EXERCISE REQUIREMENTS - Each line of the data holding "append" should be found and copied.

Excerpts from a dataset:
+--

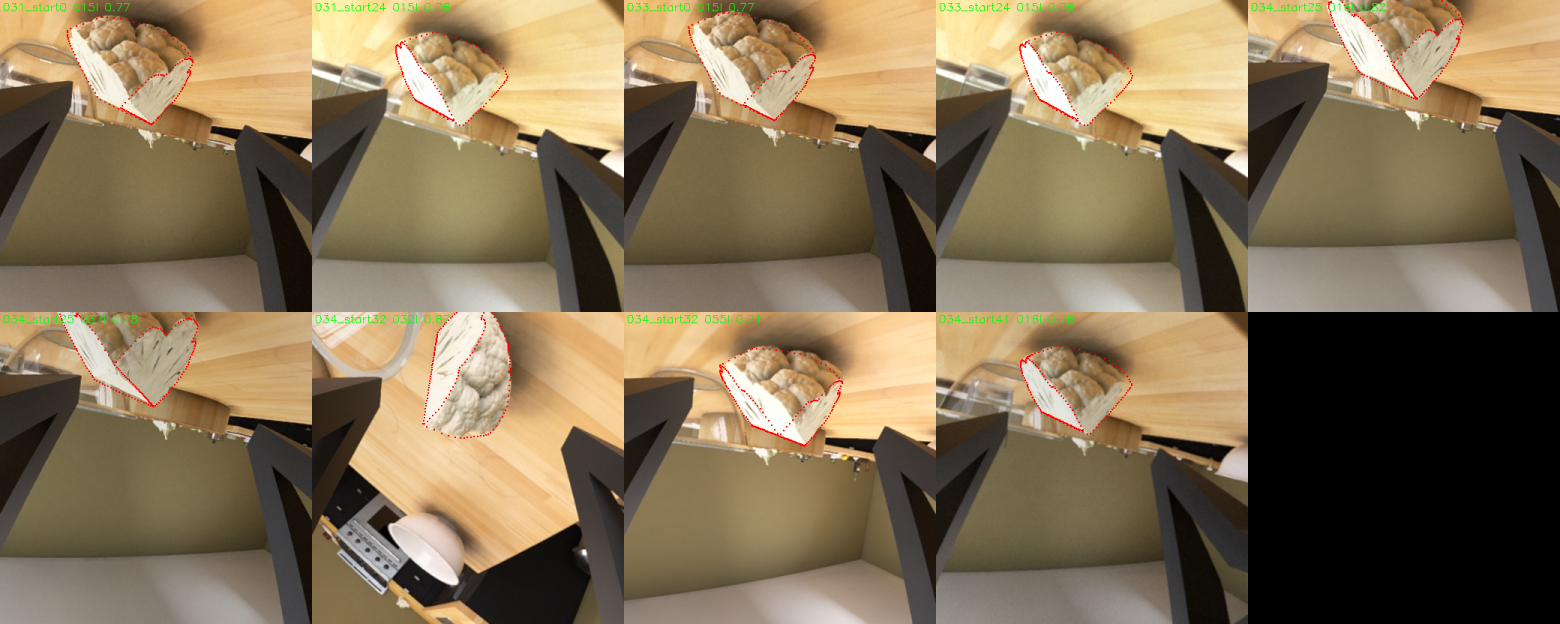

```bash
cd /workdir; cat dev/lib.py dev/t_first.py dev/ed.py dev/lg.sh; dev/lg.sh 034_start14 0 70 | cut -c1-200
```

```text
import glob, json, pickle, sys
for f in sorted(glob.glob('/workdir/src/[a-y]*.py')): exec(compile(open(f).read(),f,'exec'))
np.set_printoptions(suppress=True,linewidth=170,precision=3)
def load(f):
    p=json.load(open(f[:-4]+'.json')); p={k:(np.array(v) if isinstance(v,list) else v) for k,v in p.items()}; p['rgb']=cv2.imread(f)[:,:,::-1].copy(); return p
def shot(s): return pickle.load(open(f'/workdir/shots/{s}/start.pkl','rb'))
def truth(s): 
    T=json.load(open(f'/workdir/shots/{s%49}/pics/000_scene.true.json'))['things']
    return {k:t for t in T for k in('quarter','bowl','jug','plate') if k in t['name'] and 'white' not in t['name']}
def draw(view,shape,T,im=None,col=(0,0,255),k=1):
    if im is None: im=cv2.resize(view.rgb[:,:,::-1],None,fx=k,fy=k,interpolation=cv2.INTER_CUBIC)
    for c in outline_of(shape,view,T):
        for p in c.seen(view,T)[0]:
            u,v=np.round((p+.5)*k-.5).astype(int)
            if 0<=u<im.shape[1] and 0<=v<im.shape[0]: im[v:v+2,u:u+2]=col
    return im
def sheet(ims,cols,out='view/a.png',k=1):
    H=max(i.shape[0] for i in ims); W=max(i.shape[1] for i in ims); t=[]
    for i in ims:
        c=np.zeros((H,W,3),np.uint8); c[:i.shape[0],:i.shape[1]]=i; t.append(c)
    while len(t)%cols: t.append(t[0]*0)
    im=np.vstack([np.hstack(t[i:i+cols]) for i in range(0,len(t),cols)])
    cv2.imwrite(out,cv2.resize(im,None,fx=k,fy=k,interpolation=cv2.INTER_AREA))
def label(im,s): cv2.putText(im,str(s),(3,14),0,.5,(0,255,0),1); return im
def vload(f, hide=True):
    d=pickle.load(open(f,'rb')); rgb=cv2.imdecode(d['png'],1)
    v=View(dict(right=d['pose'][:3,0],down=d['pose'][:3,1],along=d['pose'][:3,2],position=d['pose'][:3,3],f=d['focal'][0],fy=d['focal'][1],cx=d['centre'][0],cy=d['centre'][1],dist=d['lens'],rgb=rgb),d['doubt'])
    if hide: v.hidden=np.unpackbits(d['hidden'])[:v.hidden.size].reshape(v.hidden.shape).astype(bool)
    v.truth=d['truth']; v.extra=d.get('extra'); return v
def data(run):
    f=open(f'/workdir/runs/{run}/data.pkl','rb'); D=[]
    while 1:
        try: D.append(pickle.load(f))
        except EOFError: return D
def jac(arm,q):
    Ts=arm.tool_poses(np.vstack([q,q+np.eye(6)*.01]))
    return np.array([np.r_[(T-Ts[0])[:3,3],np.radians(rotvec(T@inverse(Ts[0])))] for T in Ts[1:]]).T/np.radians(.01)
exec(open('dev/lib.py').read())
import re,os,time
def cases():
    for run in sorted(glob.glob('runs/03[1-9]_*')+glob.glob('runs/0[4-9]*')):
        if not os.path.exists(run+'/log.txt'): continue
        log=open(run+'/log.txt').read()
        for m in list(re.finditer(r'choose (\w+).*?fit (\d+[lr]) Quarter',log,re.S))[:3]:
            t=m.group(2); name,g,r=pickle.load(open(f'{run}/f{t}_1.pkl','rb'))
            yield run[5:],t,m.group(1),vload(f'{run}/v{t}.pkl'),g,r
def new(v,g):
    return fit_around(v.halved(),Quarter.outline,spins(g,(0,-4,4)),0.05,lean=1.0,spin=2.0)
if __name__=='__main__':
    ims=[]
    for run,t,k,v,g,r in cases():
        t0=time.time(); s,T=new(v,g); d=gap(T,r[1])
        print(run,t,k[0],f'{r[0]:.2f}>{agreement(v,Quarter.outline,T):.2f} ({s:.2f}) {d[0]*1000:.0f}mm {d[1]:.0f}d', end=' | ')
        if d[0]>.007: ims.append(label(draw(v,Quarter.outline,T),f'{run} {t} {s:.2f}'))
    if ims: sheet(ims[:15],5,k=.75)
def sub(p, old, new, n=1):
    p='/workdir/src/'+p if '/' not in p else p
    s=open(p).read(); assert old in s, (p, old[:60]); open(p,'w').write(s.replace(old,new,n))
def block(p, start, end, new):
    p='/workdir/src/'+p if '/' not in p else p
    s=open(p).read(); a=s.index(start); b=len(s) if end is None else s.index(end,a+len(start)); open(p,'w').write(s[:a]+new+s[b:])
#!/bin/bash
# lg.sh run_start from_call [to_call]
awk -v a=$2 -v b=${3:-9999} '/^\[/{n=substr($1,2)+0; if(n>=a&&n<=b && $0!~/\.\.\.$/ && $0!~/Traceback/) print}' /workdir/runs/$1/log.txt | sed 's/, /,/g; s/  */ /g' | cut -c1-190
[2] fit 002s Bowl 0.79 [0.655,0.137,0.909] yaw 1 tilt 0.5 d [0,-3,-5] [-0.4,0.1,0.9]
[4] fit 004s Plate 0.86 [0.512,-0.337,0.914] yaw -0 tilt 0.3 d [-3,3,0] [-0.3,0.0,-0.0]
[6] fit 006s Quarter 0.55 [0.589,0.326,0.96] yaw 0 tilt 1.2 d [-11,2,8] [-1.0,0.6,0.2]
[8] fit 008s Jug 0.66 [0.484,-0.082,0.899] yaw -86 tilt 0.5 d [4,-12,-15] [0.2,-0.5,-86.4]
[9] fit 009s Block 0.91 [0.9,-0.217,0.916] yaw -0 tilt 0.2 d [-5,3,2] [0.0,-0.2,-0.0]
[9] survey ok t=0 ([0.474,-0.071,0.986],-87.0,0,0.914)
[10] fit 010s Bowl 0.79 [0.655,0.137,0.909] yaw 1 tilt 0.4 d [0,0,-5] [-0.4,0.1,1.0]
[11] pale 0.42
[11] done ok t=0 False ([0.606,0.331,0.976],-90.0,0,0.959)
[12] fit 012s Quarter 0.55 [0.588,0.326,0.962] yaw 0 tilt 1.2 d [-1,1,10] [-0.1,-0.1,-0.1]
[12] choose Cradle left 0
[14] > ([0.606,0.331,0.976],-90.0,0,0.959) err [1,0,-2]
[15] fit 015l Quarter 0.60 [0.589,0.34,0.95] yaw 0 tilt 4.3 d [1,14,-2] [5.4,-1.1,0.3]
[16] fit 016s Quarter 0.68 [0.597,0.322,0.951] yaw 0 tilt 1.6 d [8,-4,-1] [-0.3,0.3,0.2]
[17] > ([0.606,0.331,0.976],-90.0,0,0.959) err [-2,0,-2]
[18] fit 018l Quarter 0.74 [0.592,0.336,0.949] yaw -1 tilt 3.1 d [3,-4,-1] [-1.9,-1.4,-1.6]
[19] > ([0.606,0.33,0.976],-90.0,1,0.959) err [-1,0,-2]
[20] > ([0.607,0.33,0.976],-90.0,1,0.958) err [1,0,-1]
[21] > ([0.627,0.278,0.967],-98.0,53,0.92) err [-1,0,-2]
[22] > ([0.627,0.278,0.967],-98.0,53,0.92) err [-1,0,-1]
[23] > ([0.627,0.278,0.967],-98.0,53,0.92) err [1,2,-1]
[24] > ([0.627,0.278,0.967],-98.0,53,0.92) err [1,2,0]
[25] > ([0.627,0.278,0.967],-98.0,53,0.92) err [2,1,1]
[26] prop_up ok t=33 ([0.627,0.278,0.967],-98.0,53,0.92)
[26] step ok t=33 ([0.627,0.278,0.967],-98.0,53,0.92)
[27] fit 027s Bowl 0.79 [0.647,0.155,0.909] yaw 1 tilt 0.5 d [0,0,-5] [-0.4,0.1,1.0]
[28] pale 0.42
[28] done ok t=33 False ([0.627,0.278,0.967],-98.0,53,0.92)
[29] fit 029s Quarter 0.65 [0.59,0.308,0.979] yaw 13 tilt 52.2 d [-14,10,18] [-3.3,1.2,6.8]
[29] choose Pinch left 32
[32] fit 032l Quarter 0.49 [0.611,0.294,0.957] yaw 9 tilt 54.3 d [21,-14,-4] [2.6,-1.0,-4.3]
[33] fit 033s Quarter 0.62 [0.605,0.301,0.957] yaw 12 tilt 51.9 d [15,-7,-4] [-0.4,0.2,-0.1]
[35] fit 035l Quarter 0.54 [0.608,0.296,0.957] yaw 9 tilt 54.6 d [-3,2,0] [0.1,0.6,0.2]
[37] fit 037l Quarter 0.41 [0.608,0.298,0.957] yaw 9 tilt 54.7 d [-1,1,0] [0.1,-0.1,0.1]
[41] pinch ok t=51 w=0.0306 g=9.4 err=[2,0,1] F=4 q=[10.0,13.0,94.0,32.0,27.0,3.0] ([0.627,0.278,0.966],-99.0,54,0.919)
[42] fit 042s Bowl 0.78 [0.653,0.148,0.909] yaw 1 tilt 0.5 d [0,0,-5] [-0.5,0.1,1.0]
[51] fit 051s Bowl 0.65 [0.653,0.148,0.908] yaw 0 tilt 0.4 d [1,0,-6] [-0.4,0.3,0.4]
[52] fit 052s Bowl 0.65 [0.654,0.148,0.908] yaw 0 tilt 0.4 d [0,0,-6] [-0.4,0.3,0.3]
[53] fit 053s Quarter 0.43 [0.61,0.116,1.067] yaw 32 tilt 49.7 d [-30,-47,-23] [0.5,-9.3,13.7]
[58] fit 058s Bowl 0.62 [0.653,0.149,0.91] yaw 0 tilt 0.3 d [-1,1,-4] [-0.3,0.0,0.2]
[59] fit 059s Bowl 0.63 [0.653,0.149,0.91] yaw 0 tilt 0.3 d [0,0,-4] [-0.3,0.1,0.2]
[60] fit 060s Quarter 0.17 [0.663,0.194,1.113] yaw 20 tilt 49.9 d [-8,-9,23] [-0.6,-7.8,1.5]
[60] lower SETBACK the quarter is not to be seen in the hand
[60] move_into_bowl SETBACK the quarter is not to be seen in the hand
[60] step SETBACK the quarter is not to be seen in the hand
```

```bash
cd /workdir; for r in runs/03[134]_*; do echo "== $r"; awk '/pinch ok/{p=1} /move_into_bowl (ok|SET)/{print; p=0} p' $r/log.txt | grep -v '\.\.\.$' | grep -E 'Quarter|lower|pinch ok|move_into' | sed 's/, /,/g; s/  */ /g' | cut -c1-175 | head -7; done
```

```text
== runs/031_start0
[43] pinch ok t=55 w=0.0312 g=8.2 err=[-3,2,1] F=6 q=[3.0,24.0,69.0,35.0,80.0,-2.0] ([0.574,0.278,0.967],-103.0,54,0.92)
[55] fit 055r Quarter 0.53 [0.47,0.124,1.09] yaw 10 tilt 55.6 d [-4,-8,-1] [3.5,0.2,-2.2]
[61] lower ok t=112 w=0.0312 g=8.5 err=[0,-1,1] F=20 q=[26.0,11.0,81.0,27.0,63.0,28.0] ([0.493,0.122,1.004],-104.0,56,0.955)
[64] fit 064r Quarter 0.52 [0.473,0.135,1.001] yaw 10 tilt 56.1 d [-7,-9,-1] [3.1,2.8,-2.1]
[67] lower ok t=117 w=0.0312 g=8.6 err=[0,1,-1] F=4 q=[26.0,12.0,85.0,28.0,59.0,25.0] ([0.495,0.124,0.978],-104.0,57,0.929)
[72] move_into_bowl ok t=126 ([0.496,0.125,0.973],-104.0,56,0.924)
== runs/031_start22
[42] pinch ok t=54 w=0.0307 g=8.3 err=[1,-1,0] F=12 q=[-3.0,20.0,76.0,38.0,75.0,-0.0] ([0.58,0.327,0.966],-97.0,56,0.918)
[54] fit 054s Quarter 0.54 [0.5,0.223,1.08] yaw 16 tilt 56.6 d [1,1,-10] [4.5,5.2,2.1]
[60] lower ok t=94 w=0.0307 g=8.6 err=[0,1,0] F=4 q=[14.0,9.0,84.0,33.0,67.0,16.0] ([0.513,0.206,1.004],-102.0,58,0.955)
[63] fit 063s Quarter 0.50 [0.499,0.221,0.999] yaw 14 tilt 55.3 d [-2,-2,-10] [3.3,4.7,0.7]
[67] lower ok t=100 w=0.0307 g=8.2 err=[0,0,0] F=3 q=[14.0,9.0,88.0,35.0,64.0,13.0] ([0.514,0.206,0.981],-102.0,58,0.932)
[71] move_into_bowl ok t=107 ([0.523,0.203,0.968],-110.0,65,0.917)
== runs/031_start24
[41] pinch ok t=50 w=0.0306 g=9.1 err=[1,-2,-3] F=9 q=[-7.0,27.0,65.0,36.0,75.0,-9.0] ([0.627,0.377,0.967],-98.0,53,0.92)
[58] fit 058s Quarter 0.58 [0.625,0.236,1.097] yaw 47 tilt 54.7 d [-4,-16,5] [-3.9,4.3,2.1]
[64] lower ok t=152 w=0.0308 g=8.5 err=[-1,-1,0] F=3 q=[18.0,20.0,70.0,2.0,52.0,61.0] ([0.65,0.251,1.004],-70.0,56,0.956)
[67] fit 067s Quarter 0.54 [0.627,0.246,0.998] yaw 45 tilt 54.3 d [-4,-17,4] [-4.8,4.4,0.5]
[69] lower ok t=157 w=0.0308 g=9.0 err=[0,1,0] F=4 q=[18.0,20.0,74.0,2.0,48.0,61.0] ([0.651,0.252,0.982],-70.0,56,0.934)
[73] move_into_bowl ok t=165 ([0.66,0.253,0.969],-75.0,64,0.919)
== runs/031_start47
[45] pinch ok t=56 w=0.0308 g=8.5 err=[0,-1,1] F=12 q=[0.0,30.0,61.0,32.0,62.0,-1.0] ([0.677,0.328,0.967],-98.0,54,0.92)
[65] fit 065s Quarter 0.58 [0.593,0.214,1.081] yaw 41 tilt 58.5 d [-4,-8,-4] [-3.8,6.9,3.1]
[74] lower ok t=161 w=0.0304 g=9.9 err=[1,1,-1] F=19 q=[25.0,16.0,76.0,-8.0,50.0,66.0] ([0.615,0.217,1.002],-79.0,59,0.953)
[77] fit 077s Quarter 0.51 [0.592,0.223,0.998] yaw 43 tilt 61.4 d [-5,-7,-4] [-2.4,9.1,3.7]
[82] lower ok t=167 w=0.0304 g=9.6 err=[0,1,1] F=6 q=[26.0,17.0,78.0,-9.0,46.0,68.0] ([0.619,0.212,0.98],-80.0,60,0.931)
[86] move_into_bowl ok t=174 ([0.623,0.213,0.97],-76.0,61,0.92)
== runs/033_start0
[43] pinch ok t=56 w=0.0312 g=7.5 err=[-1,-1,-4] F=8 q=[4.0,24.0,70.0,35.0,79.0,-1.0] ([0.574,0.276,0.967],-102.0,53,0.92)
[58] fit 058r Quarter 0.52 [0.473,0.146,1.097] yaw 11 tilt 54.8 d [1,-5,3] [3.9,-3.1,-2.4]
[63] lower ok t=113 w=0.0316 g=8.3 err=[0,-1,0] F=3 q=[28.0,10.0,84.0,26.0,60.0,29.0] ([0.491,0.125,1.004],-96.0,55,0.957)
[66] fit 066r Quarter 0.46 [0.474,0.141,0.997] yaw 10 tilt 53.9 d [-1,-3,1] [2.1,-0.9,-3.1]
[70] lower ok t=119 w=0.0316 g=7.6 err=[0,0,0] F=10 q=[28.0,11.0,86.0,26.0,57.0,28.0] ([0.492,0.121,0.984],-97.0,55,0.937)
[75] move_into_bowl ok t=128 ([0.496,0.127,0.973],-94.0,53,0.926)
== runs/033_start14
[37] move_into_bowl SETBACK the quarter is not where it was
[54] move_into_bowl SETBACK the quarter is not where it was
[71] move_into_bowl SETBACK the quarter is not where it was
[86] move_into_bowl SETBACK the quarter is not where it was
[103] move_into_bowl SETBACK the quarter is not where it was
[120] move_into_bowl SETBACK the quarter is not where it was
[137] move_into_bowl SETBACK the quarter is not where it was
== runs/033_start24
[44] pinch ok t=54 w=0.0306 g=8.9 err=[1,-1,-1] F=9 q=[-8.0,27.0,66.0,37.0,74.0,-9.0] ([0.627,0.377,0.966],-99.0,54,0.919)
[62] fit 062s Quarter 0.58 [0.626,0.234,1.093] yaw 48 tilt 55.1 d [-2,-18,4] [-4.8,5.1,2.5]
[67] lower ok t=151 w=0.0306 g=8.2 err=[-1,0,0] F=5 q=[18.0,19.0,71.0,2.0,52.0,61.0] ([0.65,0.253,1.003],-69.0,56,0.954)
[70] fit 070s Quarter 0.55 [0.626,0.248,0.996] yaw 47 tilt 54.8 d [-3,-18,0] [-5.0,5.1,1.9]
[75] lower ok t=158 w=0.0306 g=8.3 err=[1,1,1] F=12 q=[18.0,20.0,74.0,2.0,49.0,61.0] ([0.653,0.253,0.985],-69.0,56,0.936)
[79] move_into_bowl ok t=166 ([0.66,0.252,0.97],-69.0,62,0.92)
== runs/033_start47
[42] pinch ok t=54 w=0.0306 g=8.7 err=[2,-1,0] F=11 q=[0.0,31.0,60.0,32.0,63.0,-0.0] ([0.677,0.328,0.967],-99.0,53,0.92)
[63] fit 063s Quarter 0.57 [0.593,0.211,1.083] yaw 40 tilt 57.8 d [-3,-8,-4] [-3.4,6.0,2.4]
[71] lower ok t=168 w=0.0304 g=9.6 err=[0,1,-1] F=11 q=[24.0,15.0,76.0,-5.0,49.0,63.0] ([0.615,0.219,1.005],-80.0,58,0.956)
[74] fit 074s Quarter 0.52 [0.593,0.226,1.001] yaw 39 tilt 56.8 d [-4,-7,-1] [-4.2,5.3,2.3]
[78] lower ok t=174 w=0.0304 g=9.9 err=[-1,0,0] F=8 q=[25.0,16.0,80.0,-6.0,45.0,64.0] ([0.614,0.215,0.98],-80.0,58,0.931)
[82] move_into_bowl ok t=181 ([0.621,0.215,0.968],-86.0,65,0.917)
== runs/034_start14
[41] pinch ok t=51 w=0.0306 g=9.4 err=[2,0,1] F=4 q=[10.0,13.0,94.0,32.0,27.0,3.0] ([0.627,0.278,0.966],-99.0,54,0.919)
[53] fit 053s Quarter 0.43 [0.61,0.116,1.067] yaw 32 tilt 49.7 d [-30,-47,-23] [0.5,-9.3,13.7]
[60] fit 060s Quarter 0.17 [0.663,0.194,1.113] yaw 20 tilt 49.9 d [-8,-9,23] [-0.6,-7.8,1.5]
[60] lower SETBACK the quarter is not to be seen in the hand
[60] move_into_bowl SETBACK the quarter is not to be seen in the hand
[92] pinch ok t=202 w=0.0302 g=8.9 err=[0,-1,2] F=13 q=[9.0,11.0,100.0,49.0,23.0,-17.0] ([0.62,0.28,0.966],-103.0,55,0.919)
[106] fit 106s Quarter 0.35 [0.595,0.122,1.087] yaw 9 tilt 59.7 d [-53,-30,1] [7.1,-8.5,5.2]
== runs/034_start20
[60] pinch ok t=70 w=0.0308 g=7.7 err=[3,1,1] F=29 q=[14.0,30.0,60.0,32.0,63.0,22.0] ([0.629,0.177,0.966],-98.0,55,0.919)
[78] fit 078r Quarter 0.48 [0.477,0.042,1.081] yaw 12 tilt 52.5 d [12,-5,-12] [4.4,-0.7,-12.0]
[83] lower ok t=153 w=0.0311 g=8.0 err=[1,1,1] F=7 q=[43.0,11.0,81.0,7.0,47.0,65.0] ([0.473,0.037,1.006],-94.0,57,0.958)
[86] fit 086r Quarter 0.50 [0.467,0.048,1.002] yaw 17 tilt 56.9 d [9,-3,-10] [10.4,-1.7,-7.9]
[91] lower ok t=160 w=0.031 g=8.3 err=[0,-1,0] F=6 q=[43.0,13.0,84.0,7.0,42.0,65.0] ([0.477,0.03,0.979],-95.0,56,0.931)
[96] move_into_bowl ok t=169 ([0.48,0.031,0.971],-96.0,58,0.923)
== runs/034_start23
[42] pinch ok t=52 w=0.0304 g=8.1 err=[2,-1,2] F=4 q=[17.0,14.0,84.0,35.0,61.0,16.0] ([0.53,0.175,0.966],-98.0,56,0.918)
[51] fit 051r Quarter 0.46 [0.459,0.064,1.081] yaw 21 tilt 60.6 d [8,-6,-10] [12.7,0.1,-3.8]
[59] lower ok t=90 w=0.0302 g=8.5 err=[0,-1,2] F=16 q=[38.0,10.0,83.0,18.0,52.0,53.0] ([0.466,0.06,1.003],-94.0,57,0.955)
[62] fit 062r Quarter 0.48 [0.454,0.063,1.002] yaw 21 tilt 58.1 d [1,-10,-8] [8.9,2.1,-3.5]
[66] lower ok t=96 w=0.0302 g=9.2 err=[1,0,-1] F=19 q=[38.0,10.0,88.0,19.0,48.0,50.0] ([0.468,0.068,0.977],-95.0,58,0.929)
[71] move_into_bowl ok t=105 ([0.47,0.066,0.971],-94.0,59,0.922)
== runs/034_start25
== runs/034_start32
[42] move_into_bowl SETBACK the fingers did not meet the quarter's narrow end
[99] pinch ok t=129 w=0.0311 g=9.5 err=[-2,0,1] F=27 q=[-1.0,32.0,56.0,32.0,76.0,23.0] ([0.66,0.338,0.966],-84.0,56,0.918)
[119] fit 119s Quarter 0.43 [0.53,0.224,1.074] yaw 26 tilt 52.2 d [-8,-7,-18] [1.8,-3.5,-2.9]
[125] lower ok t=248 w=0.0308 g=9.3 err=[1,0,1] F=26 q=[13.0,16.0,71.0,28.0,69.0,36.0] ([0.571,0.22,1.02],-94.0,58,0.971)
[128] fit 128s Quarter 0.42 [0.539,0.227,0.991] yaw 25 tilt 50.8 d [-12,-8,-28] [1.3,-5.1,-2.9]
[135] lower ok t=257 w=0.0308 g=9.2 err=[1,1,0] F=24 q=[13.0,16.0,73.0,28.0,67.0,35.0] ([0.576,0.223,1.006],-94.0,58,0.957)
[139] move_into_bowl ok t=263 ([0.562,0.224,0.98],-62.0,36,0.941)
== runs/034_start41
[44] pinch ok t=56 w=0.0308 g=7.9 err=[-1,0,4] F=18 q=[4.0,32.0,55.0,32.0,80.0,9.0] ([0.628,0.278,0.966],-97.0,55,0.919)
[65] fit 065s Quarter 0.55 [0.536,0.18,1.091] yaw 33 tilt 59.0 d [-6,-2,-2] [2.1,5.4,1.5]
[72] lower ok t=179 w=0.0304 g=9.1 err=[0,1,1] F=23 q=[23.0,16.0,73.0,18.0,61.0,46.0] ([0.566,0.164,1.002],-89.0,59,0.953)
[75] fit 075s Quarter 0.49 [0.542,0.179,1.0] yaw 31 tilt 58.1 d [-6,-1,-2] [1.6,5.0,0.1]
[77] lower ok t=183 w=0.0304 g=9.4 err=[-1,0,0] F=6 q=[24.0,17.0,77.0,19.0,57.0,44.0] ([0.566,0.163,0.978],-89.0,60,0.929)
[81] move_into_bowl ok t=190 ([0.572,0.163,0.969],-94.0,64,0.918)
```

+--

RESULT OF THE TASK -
        c=np.zeros((H,W,3),np.uint8); c[:i.shape[0],:i.shape[1]]=i; t.append(c)
    while len(t)%cols: t.append(t[0]*0)
        try: D.append(pickle.load(f))
        if d[0]>.007: ims.append(label(draw(v,Quarter.outline,T),f'{run} {t} {s:.2f}'))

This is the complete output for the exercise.